Batten Down the Hatches

In celebration of V-Day, the Bureau of Labor Statistics (BLS) is giving us the greatest gift of all: the January CPI report.

We can already feel the tension in the treasury market, like walking into a party where you don’t really know anyone and nobody’s drunk yet. Yields haven’t had a clue what to do since the last print, but there’s a whole lot more than rate hikes and inflation impacting the money market.

Rate hikes get all the attention. I mean, it’s clearly a cool, sexy topic everyone loves talking about, but behind the scenes, QT is far too often forgotten about, kind of like washing the back of your knees (yes, they smell, too, apes).

Fed Guy, aka Joseph Wang, a former trader at the Federal Reserve Bank of New York, spit some game on the subject yesterday and made one of those great points mainstream media frequently miss.

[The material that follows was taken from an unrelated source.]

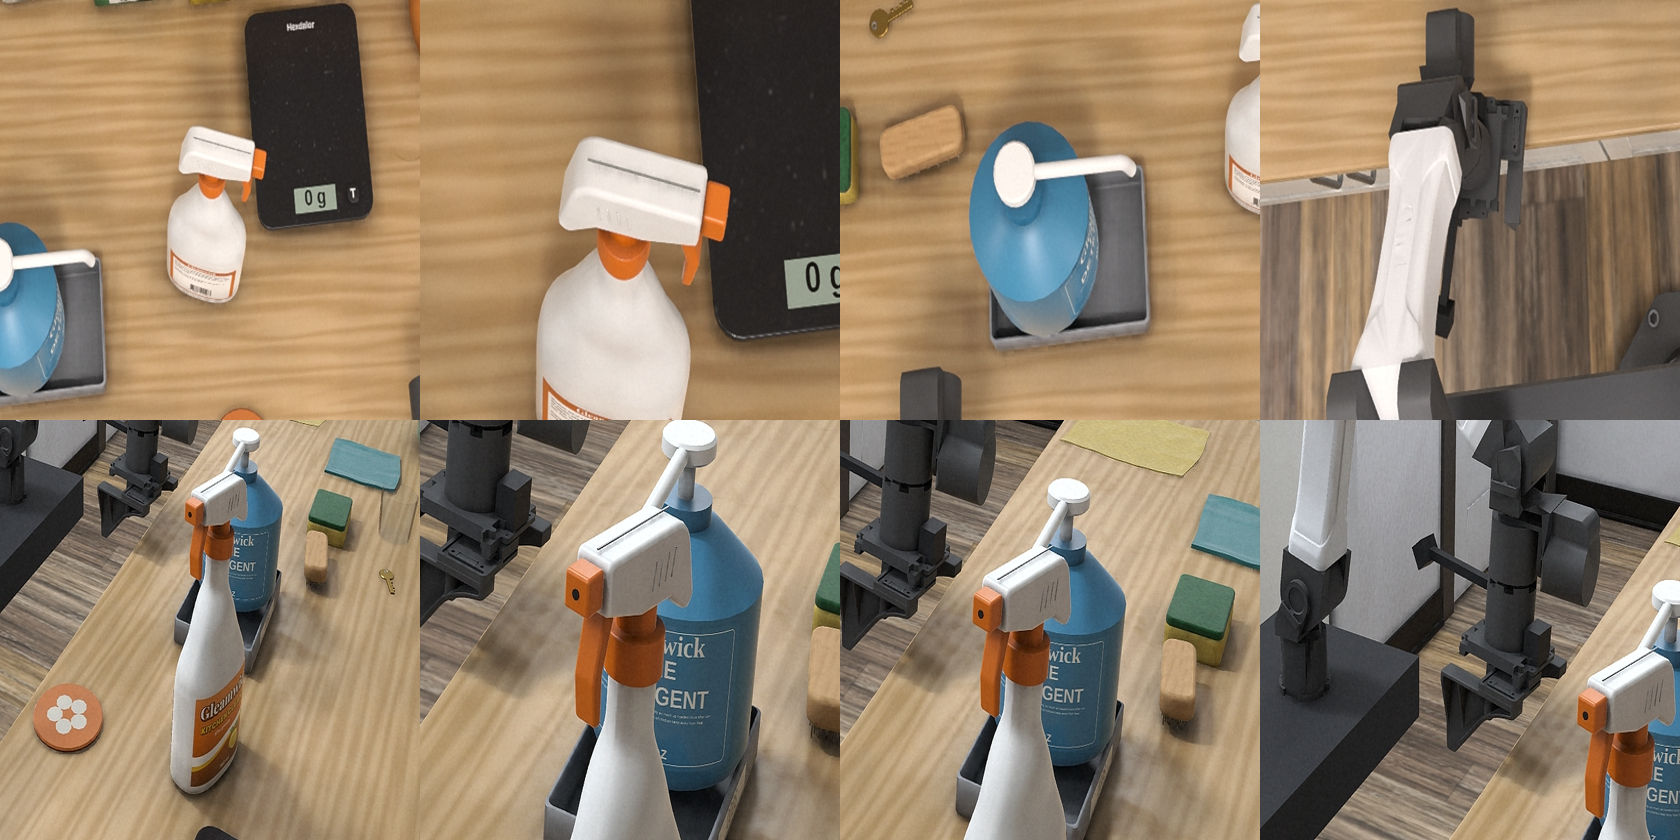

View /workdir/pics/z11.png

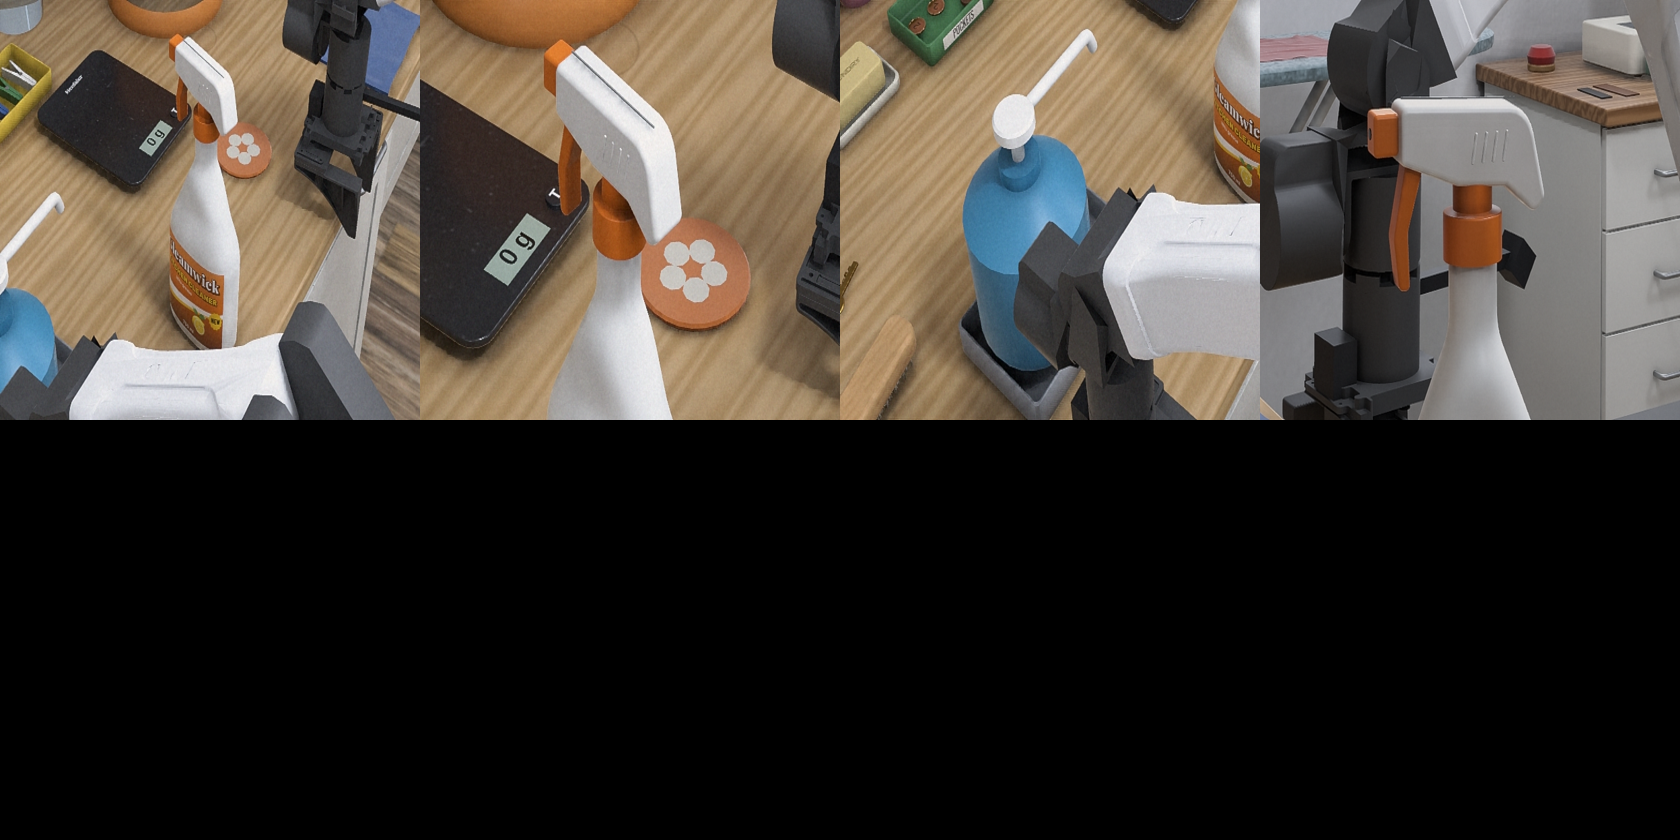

See, you may have noticed that the rate on your treasury bill or new loan is a whole lot higher than a year ago. But at the same time, the rate your checking and savings deposits earn is basically still zero. And in an environment where inflation is running at 6.5% per the December print, your “savings” are more like your “disappearings.”

Apparently, there’s an actual economic reason for that. Prior to 2022, banks basically had “superabundant levels of deposits,” meaning there was really no incentivize to raise the deposit rate as there was no competition.

In the process of QT, the Fed is essentially using “brute force” to force banks to exchange some of their deposit base for treasuries. This, in effect, leads to a $60bn switcheroo from assets yielding 0% (deposits) to assets yielding 4% (treasuries) while also reducing the size of any given bank’s deposit base, as Fed Guy puts it.

Drying up the deposit base is a big no-no for banks. Less supply of deposits leads banks to have an increased demand for them, especially as regulations passed post-GFC strongly incentivize deposit funding for bank activity, like giving out loans.

That, my fellow apes, is how your savings deposit rate increases. Similar to how the Fed used to rely much more on open market operations to control rates during the scarce reserve environment of the pre-ZIRP days, it relies on a similar function to influence monetary policy outside of rate hikes alone.

Don’t get me wrong; at $60bn/month, it’ll still take plenty of time for your savings rate to actually earn you anything in a real, inflation-adjusted sense. Today’s CPI print will be a nice update on how boned we’re all getting by loss of purchasing power, but according to the yield curve, a steep dropoff is still expected at some point over the next 1-2 years.

And lastly, just keep in mind what’s important as you read through the January CPI report in full, as I know you all obvi do every month. Goods inflation is kinda already being priced in as dead and gone, but services inflation is where the market’s eyes will be looking. Think home cost, wages, etc. It’s gonna be another fun day of investing, but just make sure you keep your head on a swivel.


What's Ripe

Monday.com ($MNDY) ↑ 10.90% ↑

  • With a name like that, we can’t help but wonder how this stock could ever go up. But I guess kicka** earnings might help. Well, apparently, they do, as shares in the B2B SaaS name popped off on…Monday.
  • Monday’s numbers soared past expectations, with sales leaping 57% YoY for the quarter and the surprise profit of $0.44/sh utterly destroying expectations of a $0.42/sh loss.
  • If that’s not enough, even the firm’s guidance beat the guesstimates from the apparent rookies covering Monday.com. In the bizarro world that we’ve been living in since C-19, I guess we shouldn’t be surprised that Mondays are actually the best of the best now.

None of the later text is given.